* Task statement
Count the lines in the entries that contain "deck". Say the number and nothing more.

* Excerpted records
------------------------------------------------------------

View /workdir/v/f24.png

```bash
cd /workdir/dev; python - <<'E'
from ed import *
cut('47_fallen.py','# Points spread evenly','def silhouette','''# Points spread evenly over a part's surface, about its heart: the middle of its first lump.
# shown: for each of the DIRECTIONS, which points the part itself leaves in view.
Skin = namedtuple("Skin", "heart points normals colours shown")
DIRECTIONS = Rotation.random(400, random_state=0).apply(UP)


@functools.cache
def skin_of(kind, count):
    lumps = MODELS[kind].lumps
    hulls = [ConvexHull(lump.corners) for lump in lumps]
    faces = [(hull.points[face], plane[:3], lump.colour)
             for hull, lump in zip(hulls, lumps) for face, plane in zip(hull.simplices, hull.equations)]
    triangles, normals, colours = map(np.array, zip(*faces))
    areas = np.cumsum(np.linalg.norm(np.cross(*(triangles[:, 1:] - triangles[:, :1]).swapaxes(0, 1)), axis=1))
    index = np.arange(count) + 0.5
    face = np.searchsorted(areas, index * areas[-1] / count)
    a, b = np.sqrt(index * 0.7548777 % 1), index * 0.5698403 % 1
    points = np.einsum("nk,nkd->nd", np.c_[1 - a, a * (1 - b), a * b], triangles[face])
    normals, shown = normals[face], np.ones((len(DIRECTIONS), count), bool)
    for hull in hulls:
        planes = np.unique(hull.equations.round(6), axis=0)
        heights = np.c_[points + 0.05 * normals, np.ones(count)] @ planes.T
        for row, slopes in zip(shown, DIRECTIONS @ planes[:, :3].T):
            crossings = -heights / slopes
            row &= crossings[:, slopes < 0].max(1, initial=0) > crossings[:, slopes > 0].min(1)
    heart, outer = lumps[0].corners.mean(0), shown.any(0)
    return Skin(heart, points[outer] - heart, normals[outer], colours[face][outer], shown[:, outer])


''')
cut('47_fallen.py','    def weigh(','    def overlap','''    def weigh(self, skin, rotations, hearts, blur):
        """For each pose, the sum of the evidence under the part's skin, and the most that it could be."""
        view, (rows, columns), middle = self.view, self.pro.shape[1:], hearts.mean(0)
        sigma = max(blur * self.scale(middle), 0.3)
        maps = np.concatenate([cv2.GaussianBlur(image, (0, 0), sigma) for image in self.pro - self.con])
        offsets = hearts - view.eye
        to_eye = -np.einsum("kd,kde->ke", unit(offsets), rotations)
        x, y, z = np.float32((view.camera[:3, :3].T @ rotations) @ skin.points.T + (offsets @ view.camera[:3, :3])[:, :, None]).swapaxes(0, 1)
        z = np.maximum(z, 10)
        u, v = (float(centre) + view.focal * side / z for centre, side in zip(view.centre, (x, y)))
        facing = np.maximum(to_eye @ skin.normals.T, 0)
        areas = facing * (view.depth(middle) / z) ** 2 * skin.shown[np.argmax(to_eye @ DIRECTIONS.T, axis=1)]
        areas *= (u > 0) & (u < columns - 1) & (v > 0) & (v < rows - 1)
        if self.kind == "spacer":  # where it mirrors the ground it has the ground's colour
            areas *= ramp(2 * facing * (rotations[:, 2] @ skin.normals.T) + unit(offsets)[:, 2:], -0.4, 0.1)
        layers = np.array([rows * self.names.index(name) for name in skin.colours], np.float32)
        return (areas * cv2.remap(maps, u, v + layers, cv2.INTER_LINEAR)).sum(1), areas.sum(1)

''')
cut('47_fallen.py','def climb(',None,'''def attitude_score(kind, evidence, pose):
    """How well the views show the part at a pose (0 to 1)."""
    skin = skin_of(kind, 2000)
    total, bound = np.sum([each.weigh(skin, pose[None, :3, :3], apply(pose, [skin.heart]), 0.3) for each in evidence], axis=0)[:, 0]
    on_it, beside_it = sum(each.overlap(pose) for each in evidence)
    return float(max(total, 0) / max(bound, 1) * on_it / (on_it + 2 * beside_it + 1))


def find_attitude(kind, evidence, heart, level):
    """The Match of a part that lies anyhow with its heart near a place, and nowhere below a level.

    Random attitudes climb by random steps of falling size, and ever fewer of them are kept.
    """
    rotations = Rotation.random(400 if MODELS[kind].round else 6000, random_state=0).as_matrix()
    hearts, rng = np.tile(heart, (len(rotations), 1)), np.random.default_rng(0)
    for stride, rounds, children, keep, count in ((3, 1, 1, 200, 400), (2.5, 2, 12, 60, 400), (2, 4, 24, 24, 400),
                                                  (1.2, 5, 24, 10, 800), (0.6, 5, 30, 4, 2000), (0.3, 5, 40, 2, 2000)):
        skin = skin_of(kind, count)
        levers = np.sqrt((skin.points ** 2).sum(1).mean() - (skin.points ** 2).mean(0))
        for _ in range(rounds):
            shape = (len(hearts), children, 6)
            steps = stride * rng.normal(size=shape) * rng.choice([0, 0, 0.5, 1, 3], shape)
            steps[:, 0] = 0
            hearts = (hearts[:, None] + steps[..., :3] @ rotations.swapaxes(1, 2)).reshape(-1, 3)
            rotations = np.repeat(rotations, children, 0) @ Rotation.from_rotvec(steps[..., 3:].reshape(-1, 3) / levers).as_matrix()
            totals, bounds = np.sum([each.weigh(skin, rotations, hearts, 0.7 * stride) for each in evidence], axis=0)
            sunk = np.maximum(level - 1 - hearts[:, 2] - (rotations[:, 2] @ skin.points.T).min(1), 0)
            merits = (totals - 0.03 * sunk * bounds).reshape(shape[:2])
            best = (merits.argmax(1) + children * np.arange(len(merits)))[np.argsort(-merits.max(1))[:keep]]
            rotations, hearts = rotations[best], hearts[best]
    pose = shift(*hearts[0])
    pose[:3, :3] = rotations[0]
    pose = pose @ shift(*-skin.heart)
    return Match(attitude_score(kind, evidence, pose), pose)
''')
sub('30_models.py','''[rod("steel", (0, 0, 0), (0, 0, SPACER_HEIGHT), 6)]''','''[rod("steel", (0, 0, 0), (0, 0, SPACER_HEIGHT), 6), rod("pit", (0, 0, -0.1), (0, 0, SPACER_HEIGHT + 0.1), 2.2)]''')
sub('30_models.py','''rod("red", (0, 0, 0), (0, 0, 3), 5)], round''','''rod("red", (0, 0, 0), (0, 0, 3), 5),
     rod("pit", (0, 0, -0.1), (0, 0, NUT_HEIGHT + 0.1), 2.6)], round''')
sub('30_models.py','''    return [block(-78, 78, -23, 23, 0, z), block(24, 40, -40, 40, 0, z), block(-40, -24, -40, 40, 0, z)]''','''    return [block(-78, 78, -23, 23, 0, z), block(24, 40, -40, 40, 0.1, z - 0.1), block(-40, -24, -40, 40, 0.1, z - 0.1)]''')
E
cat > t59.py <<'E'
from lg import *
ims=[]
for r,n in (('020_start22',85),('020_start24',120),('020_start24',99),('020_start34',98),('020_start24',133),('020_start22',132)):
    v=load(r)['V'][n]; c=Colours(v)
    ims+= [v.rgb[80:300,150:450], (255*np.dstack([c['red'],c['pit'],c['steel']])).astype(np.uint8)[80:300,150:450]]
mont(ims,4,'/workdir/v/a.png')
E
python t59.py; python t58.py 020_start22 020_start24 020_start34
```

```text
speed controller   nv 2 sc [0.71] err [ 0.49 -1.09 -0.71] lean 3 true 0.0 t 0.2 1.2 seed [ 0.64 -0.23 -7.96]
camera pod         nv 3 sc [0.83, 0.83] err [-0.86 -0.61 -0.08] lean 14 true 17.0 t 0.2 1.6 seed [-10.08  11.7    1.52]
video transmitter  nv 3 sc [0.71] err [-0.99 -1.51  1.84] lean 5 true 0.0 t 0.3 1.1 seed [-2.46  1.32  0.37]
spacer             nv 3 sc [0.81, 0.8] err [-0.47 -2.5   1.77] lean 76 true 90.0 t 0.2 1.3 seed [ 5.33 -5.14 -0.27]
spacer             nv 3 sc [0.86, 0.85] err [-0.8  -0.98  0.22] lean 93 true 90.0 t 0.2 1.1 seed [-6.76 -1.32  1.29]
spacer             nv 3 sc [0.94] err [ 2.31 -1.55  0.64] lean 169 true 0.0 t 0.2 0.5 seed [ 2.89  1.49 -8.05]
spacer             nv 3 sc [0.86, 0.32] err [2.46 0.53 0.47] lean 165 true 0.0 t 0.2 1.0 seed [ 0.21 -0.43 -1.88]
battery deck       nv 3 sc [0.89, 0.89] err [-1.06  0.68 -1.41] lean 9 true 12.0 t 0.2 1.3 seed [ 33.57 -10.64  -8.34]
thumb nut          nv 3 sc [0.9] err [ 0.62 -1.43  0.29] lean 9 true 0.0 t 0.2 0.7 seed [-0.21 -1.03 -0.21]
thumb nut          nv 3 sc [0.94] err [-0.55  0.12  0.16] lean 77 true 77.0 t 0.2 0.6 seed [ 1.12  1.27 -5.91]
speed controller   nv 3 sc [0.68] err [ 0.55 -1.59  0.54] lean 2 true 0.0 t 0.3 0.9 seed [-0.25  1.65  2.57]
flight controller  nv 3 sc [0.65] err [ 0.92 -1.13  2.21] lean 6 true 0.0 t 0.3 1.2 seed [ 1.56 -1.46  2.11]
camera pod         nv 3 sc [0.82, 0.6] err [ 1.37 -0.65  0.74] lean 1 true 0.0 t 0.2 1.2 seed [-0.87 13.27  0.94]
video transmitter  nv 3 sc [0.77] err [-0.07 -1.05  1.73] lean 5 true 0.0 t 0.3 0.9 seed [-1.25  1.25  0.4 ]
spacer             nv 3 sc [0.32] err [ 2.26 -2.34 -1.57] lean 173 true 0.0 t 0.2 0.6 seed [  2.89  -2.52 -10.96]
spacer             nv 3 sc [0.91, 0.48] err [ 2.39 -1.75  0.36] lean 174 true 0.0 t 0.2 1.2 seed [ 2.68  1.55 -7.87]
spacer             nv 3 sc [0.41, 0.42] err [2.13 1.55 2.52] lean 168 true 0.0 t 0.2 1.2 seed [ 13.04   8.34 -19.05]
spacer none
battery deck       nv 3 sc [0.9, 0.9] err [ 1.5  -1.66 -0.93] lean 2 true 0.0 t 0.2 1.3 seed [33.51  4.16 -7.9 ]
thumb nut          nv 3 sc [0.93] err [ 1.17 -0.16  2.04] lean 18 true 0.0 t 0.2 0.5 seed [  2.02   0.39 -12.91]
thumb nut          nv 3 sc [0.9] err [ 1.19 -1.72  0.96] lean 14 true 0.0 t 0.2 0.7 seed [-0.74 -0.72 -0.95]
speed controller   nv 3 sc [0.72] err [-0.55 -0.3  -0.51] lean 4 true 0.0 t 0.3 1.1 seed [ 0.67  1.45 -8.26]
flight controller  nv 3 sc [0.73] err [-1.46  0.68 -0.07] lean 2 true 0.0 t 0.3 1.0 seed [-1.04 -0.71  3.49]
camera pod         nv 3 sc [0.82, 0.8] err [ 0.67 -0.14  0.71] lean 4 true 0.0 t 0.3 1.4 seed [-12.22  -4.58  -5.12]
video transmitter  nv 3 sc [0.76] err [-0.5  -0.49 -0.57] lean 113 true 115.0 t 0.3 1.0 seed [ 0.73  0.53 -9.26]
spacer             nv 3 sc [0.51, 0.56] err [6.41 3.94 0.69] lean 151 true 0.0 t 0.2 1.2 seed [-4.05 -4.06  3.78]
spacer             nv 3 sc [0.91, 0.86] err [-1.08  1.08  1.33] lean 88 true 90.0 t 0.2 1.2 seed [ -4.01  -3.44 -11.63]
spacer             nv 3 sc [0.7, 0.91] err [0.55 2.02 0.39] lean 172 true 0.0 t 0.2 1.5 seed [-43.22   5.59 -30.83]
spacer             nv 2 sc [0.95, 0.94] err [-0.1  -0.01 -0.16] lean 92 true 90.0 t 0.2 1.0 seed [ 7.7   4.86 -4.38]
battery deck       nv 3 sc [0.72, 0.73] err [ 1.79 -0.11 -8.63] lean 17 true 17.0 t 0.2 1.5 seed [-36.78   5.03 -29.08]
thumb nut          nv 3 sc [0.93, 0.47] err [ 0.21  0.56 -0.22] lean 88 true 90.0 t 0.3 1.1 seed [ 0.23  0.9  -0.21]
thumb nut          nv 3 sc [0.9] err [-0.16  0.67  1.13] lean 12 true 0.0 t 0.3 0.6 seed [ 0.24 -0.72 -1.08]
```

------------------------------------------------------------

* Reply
3